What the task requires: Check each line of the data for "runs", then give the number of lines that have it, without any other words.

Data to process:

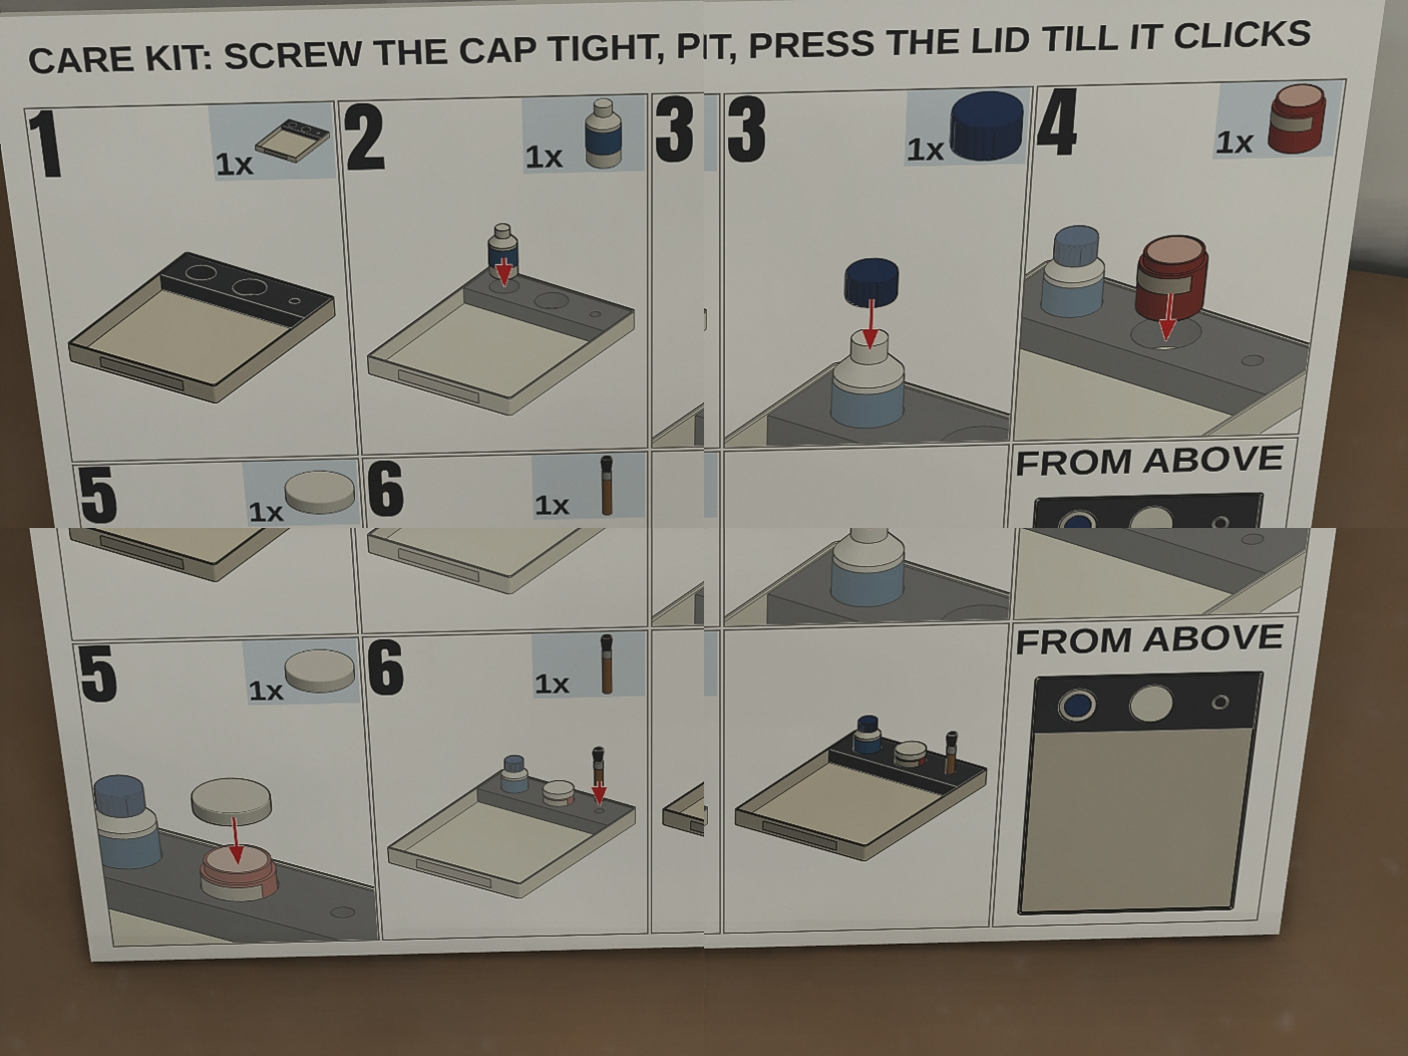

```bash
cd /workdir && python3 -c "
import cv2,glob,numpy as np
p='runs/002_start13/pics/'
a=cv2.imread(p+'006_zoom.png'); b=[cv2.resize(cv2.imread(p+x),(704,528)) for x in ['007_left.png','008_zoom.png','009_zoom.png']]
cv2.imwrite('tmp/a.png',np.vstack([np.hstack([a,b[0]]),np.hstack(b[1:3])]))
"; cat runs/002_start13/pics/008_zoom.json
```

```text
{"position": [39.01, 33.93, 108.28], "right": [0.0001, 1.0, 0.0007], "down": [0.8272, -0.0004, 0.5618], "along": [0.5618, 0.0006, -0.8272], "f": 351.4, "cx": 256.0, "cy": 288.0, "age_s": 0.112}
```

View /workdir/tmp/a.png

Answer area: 2